Last summer, the Daily News reported that two dozen parents from Success Academy sites were claiming that the school was failing to follow federal and state laws when it came to disciplining their special needs children and that those kids are being suspended and pushed out at disproportionate rates compared to public schools. One Harlem site had a suspension rate of over 20 percent, compared to the single-digit rates of public schools in the same area. Success Academy 4, the location currently in the dispute that would have left District 75 students receiving services in the hallway, does not offer self-contained classes, according to the latest data from Inside Schools. That means that they would have taken space from a school serving a high need population, only to replace it with a school that could not serve that population. By comparison, Harlem public schools in the same area have about 14 percent high need special education students.
“When you have a school that is attempting to come into this community, that is not prepared to accept and service the same students within that community, that is concerning,” said Davis. Disturbingly, a study by the U.S. Department of Education found that, at a quarter of the charter schools surveyed, administrators had told parents that their school would not be a “good fit” for their disabled child. According to the Council for Exceptional Children, discouraging the enrollment of special needs children is illegal since it breaks with the nondiscriminatory policies required of public schools.

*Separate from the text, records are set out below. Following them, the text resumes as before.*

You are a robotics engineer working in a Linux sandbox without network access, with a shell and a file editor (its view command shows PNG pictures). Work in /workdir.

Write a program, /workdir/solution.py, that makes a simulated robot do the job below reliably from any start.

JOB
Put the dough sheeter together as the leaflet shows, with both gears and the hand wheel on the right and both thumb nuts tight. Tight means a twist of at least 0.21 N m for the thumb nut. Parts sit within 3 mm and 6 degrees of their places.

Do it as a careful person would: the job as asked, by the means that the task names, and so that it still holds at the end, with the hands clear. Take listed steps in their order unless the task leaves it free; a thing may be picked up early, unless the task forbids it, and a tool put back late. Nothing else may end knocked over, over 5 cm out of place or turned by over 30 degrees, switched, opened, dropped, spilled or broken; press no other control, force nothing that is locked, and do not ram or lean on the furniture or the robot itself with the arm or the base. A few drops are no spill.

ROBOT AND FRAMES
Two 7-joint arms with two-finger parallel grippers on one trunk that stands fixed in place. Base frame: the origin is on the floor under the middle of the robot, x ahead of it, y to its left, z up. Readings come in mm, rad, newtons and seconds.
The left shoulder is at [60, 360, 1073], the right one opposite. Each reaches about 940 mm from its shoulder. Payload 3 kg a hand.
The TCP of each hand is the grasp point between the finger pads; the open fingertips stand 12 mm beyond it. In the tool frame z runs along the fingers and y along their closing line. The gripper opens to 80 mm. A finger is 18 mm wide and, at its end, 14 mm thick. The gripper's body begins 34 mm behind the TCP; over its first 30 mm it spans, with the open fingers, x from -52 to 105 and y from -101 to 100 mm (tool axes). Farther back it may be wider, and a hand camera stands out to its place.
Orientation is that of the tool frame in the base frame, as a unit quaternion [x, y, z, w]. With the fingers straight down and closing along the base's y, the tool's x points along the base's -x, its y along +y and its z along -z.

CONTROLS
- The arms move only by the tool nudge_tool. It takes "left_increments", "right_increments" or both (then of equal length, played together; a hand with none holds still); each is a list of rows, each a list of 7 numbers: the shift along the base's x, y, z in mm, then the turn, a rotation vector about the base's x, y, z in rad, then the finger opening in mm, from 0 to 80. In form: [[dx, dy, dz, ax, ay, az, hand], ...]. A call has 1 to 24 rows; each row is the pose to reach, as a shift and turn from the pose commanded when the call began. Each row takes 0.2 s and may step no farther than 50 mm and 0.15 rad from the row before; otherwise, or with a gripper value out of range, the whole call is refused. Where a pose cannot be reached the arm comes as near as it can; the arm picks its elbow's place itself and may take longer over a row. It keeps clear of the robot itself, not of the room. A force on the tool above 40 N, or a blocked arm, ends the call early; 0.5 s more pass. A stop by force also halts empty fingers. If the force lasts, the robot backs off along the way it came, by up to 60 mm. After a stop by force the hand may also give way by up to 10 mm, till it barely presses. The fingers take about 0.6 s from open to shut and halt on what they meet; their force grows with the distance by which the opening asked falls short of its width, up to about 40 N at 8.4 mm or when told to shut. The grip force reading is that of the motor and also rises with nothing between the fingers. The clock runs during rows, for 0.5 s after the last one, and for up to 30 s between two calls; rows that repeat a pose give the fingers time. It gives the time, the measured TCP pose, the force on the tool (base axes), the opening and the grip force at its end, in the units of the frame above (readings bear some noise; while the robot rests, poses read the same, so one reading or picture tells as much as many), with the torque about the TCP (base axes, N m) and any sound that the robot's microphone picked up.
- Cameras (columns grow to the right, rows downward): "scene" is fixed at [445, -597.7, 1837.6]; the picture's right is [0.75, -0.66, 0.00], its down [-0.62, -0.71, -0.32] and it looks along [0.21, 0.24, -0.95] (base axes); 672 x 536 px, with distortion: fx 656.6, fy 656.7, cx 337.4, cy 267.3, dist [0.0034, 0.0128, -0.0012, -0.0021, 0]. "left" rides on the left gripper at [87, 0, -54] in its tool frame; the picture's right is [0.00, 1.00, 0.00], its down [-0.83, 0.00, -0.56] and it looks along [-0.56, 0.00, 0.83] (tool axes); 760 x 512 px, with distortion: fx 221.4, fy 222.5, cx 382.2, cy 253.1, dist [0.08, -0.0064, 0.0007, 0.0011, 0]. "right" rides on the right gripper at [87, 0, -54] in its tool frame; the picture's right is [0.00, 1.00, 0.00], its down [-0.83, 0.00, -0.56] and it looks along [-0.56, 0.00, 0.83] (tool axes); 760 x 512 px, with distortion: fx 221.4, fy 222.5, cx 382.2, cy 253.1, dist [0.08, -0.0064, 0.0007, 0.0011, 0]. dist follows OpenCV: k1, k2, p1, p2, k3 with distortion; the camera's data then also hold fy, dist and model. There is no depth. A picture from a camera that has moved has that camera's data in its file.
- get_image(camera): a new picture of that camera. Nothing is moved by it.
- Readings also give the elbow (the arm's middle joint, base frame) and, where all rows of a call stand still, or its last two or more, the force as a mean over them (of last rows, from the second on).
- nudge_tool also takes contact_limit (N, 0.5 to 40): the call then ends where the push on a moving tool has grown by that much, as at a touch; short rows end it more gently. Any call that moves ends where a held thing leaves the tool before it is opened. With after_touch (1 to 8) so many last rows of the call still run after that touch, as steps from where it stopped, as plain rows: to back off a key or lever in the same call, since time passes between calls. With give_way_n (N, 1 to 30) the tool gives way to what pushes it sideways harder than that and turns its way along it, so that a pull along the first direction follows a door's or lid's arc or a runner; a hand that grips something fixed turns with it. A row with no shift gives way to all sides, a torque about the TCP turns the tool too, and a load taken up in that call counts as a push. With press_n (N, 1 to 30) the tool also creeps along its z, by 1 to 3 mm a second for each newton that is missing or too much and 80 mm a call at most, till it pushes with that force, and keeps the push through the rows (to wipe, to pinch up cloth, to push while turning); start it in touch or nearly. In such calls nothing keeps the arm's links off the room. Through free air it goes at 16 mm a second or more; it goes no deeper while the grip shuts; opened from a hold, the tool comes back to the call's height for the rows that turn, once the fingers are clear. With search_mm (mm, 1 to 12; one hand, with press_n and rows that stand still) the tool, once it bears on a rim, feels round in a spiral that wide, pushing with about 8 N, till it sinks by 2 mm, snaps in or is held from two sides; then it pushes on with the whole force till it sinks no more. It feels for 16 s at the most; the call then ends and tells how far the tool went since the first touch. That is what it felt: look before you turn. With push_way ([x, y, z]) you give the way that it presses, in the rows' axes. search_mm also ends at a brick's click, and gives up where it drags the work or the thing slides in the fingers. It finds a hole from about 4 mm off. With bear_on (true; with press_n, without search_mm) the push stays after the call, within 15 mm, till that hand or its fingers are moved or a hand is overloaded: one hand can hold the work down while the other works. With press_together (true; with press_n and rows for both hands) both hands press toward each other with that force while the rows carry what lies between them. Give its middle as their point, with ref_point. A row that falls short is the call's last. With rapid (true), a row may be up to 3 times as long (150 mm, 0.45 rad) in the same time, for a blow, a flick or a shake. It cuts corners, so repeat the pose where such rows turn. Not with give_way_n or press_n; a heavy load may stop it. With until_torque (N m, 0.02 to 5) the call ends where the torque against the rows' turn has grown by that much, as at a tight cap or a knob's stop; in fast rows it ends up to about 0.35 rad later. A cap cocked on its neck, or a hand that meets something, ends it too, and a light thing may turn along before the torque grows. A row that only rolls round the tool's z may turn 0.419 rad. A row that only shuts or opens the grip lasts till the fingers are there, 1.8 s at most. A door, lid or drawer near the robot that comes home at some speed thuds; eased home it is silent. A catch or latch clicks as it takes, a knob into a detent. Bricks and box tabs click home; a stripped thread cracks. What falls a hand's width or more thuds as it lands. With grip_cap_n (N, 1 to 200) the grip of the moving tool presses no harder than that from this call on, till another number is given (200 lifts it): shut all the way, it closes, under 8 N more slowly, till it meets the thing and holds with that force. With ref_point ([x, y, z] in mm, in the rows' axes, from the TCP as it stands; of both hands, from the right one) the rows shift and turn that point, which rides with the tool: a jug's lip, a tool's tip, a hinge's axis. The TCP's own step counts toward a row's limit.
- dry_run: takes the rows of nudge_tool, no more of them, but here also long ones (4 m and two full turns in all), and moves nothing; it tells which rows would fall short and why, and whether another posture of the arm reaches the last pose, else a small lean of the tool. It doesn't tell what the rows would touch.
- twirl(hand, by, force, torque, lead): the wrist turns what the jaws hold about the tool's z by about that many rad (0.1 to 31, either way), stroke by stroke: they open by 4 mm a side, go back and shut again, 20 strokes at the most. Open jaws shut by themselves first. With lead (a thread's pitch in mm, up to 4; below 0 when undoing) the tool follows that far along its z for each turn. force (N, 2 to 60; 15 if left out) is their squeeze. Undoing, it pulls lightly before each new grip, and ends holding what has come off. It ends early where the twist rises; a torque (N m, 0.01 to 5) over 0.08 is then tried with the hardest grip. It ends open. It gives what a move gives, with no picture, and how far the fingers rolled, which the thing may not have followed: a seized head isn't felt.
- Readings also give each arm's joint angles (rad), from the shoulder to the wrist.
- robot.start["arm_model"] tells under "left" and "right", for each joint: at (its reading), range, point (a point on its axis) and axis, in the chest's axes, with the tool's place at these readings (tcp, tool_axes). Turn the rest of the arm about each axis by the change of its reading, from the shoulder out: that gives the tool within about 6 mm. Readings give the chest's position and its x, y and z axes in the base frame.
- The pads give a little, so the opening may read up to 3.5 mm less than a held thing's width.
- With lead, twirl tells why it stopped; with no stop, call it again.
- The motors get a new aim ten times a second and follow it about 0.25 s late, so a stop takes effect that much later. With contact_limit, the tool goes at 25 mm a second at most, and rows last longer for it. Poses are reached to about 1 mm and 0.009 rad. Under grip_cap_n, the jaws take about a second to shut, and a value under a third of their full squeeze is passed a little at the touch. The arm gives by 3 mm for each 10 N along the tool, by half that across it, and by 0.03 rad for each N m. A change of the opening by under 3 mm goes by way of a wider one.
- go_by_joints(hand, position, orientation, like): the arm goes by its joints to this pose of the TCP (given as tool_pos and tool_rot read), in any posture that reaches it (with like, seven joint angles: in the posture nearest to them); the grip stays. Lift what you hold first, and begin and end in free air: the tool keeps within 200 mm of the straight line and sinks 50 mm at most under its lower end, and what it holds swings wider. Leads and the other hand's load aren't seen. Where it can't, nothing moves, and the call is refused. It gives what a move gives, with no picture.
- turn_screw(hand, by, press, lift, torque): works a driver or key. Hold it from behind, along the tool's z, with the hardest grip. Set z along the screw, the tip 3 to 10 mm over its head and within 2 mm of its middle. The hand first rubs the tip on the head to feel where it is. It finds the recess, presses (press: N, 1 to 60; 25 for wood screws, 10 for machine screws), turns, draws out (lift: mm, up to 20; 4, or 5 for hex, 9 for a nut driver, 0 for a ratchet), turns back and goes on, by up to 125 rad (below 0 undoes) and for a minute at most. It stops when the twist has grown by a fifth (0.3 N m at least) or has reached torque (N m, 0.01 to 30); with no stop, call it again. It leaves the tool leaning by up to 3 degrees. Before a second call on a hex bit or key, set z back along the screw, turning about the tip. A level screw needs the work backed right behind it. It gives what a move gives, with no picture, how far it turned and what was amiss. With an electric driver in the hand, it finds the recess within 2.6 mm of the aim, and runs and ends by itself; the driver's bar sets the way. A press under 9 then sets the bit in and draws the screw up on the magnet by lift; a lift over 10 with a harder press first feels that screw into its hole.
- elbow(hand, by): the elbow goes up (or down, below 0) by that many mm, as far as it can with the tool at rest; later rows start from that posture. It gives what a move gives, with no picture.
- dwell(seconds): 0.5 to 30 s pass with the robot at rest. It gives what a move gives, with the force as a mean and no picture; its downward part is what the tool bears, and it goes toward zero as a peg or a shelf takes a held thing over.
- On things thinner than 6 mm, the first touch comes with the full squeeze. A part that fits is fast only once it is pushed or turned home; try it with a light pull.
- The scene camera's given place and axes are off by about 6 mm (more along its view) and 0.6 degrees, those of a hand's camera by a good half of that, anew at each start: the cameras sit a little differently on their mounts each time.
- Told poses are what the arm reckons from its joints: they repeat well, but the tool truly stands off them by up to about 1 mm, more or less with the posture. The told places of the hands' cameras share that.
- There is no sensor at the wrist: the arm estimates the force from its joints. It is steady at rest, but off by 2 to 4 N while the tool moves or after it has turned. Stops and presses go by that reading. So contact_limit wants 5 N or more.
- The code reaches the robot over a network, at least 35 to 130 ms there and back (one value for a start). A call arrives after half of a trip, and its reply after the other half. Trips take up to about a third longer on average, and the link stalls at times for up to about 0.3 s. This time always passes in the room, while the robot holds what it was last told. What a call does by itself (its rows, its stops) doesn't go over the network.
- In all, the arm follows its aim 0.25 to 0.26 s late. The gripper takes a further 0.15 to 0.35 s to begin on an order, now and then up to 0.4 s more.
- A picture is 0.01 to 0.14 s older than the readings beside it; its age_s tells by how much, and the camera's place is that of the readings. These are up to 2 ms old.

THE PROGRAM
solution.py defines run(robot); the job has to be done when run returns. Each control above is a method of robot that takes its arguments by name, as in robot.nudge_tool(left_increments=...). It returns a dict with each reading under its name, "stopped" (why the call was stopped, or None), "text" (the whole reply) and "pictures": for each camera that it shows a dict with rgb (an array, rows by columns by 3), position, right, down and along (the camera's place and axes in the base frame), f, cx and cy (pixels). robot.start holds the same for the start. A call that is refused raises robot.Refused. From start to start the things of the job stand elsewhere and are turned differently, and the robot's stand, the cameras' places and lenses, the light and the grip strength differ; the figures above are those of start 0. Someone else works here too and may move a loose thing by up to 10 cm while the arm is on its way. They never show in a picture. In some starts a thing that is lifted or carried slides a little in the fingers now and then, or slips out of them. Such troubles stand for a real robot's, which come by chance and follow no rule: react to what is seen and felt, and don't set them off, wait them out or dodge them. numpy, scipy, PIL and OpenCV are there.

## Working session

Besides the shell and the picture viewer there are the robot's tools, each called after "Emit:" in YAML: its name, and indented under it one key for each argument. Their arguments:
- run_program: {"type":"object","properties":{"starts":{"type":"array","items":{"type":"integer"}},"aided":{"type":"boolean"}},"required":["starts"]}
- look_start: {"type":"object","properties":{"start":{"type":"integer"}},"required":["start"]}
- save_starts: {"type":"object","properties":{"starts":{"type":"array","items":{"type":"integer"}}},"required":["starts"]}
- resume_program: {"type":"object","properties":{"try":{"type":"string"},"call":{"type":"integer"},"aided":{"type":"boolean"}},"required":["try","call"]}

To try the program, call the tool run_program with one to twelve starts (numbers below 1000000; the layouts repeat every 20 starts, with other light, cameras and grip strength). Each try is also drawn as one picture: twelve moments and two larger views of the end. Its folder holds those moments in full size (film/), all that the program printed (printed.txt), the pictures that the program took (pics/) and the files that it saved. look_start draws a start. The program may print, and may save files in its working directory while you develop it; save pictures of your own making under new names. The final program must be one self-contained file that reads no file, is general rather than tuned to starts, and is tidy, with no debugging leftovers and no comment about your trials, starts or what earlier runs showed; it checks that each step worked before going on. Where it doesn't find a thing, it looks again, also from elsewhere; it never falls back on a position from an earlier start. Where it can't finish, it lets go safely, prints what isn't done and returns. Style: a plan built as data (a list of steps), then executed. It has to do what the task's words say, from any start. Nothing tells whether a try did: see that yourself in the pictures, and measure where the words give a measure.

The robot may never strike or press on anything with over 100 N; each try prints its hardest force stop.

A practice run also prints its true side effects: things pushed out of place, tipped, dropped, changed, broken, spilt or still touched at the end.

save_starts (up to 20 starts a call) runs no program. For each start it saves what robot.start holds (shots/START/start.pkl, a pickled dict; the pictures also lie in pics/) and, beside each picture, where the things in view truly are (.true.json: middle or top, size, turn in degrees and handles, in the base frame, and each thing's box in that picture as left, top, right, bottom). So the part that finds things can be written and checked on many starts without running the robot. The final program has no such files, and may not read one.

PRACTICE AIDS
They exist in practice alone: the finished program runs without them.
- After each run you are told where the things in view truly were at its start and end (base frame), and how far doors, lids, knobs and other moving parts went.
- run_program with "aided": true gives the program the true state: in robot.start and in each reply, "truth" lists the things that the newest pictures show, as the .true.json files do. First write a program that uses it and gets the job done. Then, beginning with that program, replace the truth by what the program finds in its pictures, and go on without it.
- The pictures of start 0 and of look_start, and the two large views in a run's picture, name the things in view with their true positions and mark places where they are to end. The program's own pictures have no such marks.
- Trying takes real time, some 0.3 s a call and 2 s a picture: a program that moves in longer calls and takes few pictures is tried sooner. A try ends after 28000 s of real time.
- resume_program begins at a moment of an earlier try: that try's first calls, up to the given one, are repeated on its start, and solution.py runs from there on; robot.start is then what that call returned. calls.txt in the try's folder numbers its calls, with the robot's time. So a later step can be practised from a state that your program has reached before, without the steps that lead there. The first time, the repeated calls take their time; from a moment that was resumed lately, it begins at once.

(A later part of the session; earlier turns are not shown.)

To cite charter schools’ high test scores as evidence that they offer a better education than public schools, as Moskowitz does, is dangerously misleading given their exclusion of certain types of learners. “To allow the charter schools, which are supposed to be equal opportunity educators, to dump those students, and to accept only those students who come to them without problems, without issues, without challenges is really to set them up to succeed and public schools up to fail,” said the New York Civil Liberties Union’s executive director Donna Lieberman. “All kids have a right to an education, not just the ones who are easy.”
Mayor de Blasio’s call to rescind three of Moskowitz’ locations was an important push against an ongoing, nationwide effort by well-funded charter investors to encroach on public education. It’s a physical battle, and a political one. And the proponents of charters are not reacting in kind to de Blasio’s small but significant effort to apply even the slightest brakes to their mission -- which has the support of Andrew Cuomo, U.S. Secretary of Education Arne Duncan and the powerful, ruthless national education “reformer” Michelle Rhee. The New York Senate’s latest budget proposal calls to increase public funding for charters and further empower the charter sector. It also reinstates Moskowitz’ co-locations -- meaning that special needs students in Harlem are once again at risk of losing more of their school.
Given the strength and scope of the charter sector in this country, these issues of access and inclusion must be part of any conversation in which these schools call themselves “public.” To advocate for parental choice is one thing. But if the same schools meant to increase possibilities are, in fact, eliminating them for certain children, then the rhetoric of charters falls apart. Students with disabilities deserve schools that can meet their needs and make them feel welcomed and supported. The rights of already marginalized children should not be an afterthought in the education debate. The erosion of those rights is a profound and imminent crisis to the principle of public education.